ReplyDeleteReally thank you for Bamberger's article, this I will be reading and digesting. I am a strong holder of feminist values, but of late I have been taking up activist attitudes based on the resurrection of the full blooded, heartful, positive male - rather than the emasculated, Goddess serving 'man-who-is-somehow-less-than-a-man' approach that many guys took on as some form of guilt ridden ghost. I do have strong feeling over this.
I have included the blurb for a book called "It Is Time" by my one time friend Fiona Graham. We had years worth of discussion around patriarchy and matriarchy - and my feelings in the end was that there were problems in moving towards any one gender dominating (I myself have been affected by both forms of archy - as well as many more). It reached the point where our friendship pretty much ended over these issues and she published this book below, where she worked with an ex (male) German physicist on an apparently anonymous ancient Judaic text (though they never source it) that they argue stated the primacy of the feminine over the masculine, pretty much as an absolute.

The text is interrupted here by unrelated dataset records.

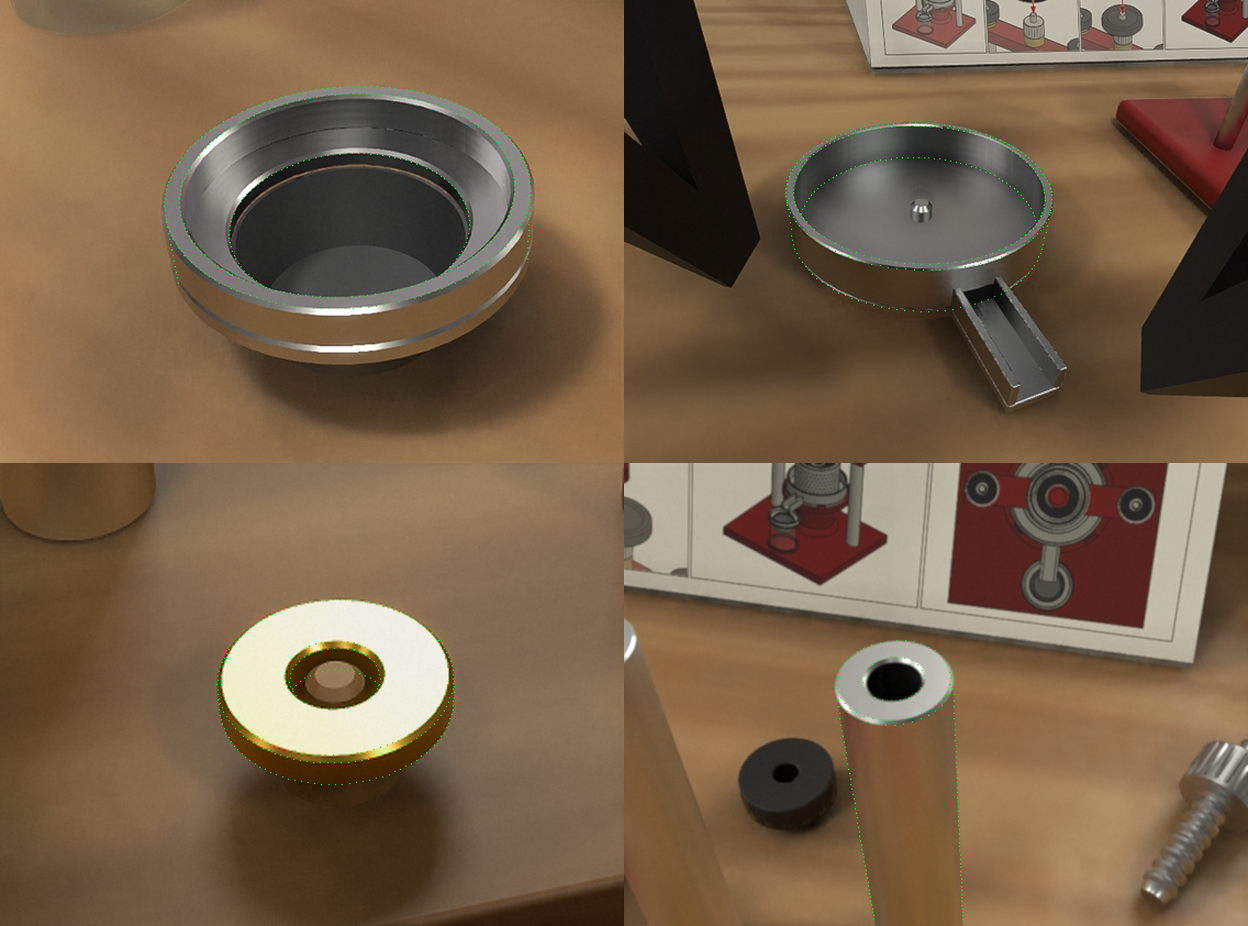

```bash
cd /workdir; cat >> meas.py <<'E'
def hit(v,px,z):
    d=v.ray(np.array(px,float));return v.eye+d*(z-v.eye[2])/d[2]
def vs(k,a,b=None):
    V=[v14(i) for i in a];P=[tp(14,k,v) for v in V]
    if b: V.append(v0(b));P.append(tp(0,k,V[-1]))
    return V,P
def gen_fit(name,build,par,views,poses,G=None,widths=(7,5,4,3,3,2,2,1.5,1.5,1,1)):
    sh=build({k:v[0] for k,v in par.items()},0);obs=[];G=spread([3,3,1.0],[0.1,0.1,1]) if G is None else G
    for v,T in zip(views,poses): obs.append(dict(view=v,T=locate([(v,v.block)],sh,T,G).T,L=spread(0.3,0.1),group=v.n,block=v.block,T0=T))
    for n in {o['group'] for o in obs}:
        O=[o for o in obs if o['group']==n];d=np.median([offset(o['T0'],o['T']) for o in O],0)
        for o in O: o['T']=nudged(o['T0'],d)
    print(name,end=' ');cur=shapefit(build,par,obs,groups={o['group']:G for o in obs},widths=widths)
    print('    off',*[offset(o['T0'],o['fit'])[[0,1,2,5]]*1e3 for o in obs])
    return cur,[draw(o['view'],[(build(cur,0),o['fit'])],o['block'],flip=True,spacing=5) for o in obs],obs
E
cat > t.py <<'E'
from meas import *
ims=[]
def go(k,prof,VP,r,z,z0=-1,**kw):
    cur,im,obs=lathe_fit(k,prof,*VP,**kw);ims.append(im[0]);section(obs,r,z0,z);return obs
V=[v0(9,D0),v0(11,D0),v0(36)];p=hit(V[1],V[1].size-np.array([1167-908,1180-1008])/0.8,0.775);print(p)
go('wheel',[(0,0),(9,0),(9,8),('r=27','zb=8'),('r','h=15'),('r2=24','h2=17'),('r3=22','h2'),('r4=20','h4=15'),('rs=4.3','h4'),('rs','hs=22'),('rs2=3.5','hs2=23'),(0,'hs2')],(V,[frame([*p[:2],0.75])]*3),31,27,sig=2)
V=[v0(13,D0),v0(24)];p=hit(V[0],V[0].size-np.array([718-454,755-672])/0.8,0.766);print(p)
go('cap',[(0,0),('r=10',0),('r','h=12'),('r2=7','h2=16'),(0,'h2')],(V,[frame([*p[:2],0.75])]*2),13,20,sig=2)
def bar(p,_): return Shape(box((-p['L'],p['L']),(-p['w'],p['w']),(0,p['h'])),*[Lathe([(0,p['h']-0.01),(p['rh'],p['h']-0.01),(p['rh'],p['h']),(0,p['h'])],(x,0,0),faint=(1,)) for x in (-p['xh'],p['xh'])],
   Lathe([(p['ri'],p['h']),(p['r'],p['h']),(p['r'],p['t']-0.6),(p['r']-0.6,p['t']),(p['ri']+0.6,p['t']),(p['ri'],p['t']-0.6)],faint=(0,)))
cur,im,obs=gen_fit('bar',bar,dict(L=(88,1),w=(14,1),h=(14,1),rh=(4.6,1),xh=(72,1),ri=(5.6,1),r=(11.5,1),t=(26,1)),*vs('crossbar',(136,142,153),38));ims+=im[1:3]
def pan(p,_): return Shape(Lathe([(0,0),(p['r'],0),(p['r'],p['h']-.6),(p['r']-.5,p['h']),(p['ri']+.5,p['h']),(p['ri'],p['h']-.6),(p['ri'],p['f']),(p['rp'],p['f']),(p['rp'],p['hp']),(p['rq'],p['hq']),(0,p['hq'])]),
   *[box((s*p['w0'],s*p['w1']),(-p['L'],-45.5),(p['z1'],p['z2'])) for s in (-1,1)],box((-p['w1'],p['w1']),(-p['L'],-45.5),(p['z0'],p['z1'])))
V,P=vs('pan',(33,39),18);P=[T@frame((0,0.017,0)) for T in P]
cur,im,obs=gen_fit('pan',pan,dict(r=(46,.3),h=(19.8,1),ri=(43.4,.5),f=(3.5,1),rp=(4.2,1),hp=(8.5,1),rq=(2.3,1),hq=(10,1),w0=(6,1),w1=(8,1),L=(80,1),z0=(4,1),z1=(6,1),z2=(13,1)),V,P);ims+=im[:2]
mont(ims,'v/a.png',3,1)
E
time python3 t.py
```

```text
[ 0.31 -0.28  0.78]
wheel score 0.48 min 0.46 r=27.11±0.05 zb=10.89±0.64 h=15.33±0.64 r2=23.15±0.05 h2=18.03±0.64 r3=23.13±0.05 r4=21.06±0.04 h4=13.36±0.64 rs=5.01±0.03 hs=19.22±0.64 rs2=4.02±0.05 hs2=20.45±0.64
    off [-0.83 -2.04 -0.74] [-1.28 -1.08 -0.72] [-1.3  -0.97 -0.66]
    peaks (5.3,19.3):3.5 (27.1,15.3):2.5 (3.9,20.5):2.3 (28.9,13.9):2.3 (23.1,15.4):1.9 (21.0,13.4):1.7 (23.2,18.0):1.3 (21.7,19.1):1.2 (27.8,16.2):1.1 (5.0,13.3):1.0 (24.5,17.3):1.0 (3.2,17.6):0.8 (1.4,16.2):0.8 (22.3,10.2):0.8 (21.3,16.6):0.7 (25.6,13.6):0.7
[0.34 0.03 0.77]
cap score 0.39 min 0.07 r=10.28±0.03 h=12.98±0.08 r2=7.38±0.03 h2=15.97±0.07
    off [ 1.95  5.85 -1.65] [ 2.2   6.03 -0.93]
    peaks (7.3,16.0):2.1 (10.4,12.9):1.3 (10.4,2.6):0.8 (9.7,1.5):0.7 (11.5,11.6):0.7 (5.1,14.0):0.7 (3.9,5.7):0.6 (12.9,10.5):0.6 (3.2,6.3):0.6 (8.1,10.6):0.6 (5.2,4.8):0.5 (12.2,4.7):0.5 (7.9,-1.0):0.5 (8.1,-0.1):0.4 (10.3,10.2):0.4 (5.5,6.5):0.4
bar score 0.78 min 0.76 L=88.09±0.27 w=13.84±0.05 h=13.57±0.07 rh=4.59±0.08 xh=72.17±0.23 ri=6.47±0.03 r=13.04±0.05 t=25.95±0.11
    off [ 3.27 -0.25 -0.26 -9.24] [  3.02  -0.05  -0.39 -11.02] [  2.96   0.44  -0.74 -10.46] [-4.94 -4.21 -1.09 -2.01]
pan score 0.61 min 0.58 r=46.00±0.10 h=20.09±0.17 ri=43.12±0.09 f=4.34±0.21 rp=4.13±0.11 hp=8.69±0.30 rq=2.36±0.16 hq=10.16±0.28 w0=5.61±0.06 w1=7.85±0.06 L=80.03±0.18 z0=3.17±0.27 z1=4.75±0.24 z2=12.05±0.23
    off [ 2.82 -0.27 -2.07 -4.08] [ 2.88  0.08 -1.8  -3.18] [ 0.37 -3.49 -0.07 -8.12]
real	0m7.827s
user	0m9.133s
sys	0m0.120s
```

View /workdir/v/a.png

Thanks also BerserkRL for your research!
(VERY funny capchta below: "prostrated goopids" - could not be more perfect!)
"IT IS TIME is about female authority and how it can be (re-) established to mend a broken world. Inevitably it is a challenging and controversial book as it examines every level of patriarchal control.
Therefore IT IS TIME comes with the advice not to buy it if you believe that your god is the one true God, or if you think that there are no alternatives to the way the world is.
The first part of IT IS TIME outlines the main points of an ancient text. The anonymous writers of the original text were acute and compassionate observers of human behaviors and they were also mystics. In describing how the world came into existence, they explained why in their view it is essentially female and suggested what its purpose might be. While they acknowledged the uniqueness of every individual, they lamented the damage done to the fabric of the whole by the selfishness of individuals who thought that they were separate from the whole. They were particularly concerned by the actions of men who tried to control everything they were afraid of. They were very clear about the difference between male control and female authority and were utterly convinced that a world led by women would be more harmonious.
The second part of IT IS TIME shows why their message matters now. The idea of male surrender to female authority may be disconcerting to women and men alike, but it is worthy of consideration by everyone who is distressed by the current state of the world."